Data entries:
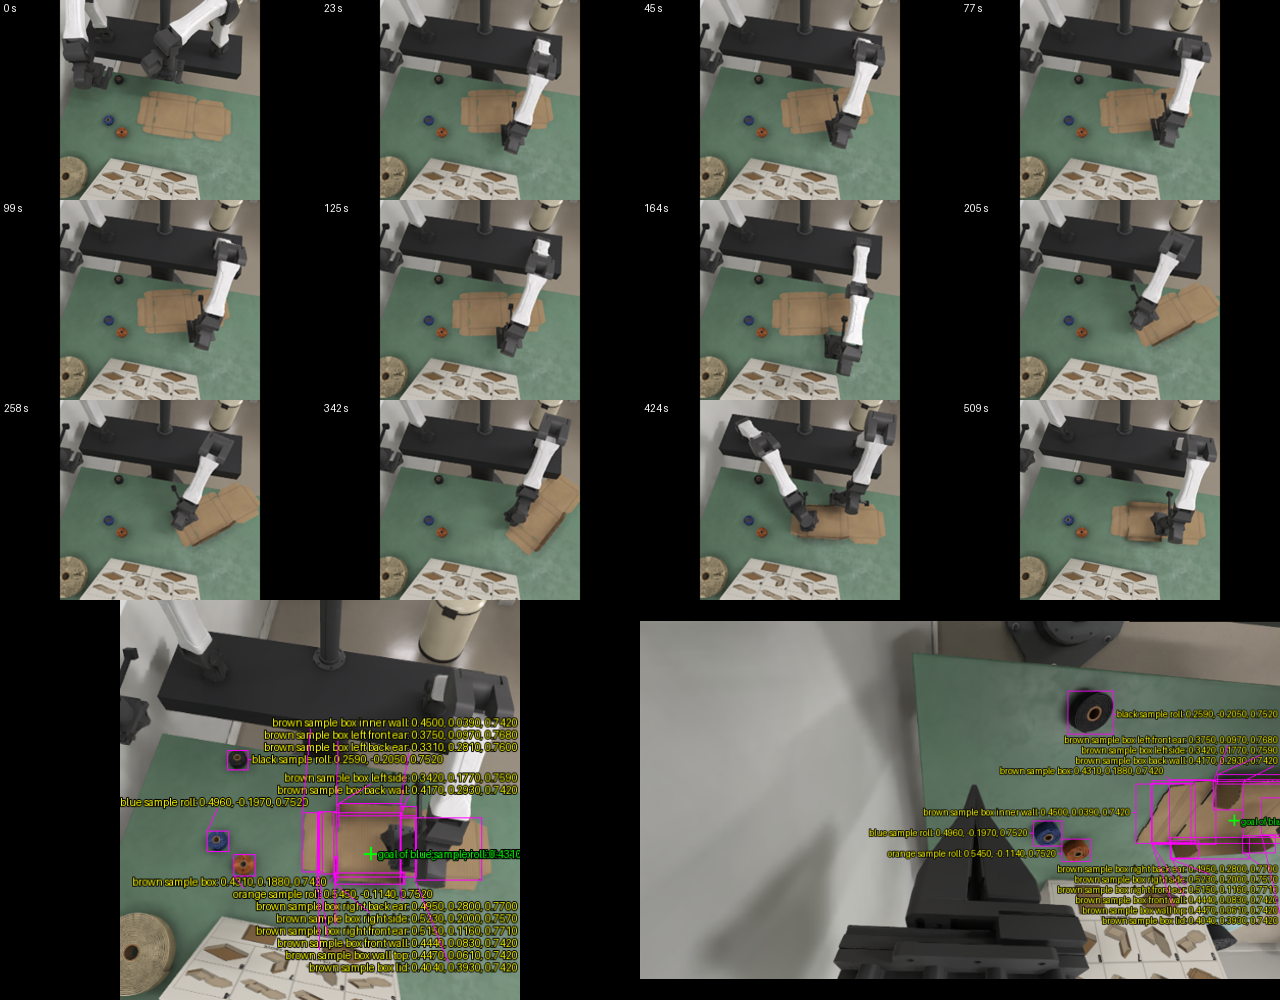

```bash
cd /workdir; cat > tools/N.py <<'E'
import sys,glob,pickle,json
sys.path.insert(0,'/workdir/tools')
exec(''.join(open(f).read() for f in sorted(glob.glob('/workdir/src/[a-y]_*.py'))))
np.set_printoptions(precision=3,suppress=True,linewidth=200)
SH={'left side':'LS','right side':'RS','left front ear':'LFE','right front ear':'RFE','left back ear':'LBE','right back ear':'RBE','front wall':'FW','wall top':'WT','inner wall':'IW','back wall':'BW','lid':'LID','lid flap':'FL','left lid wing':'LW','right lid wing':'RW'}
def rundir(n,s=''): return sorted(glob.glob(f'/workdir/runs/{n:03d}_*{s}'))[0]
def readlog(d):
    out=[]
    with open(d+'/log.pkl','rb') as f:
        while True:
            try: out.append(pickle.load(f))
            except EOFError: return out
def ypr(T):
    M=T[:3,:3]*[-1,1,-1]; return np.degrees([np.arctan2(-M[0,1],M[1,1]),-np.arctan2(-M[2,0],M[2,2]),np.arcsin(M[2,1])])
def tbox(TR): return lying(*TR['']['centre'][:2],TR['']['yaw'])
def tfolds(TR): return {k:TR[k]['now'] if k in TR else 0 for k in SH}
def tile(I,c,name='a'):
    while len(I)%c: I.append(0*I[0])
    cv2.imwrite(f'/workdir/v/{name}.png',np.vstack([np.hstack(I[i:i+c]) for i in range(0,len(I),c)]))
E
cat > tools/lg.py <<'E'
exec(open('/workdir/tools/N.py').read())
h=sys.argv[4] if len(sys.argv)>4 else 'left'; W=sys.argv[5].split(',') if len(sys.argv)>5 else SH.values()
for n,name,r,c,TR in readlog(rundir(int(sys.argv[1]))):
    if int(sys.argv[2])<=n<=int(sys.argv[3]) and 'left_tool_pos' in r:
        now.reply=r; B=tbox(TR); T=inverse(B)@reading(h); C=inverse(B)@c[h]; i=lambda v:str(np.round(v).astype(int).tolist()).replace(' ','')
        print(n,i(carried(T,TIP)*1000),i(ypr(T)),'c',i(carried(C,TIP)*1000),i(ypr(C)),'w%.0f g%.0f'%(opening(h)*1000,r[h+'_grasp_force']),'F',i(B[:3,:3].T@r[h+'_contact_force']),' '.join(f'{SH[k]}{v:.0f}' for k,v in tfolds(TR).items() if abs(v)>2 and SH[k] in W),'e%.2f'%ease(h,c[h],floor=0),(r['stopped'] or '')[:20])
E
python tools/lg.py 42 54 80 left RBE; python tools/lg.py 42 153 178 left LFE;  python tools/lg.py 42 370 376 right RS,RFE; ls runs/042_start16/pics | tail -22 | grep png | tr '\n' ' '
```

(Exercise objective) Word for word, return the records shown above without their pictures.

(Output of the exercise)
```bash
cd /workdir; cat > tools/N.py <<'E'
import sys,glob,pickle,json
sys.path.insert(0,'/workdir/tools')
exec(''.join(open(f).read() for f in sorted(glob.glob('/workdir/src/[a-y]_*.py'))))
np.set_printoptions(precision=3,suppress=True,linewidth=200)
SH={'left side':'LS','right side':'RS','left front ear':'LFE','right front ear':'RFE','left back ear':'LBE','right back ear':'RBE','front wall':'FW','wall top':'WT','inner wall':'IW','back wall':'BW','lid':'LID','lid flap':'FL','left lid wing':'LW','right lid wing':'RW'}
def rundir(n,s=''): return sorted(glob.glob(f'/workdir/runs/{n:03d}_*{s}'))[0]
def readlog(d):
    out=[]
    with open(d+'/log.pkl','rb') as f:
        while True:
            try: out.append(pickle.load(f))
            except EOFError: return out
def ypr(T):
    M=T[:3,:3]*[-1,1,-1]; return np.degrees([np.arctan2(-M[0,1],M[1,1]),-np.arctan2(-M[2,0],M[2,2]),np.arcsin(M[2,1])])
def tbox(TR): return lying(*TR['']['centre'][:2],TR['']['yaw'])
def tfolds(TR): return {k:TR[k]['now'] if k in TR else 0 for k in SH}
def tile(I,c,name='a'):
    while len(I)%c: I.append(0*I[0])
    cv2.imwrite(f'/workdir/v/{name}.png',np.vstack([np.hstack(I[i:i+c]) for i in range(0,len(I),c)]))
E
cat > tools/lg.py <<'E'
exec(open('/workdir/tools/N.py').read())
h=sys.argv[4] if len(sys.argv)>4 else 'left'; W=sys.argv[5].split(',') if len(sys.argv)>5 else SH.values()
for n,name,r,c,TR in readlog(rundir(int(sys.argv[1]))):
    if int(sys.argv[2])<=n<=int(sys.argv[3]) and 'left_tool_pos' in r:
        now.reply=r; B=tbox(TR); T=inverse(B)@reading(h); C=inverse(B)@c[h]; i=lambda v:str(np.round(v).astype(int).tolist()).replace(' ','')
        print(n,i(carried(T,TIP)*1000),i(ypr(T)),'c',i(carried(C,TIP)*1000),i(ypr(C)),'w%.0f g%.0f'%(opening(h)*1000,r[h+'_grasp_force']),'F',i(B[:3,:3].T@r[h+'_contact_force']),' '.join(f'{SH[k]}{v:.0f}' for k,v in tfolds(TR).items() if abs(v)>2 and SH[k] in W),'e%.2f'%ease(h,c[h],floor=0),(r['stopped'] or '')[:20])
E
python tools/lg.py 42 54 80 left RBE; python tools/lg.py 42 153 178 left LFE;  python tools/lg.py 42 370 376 right RS,RFE; ls runs/042_start16/pics | tail -22 | grep png | tr '\n' ' '
```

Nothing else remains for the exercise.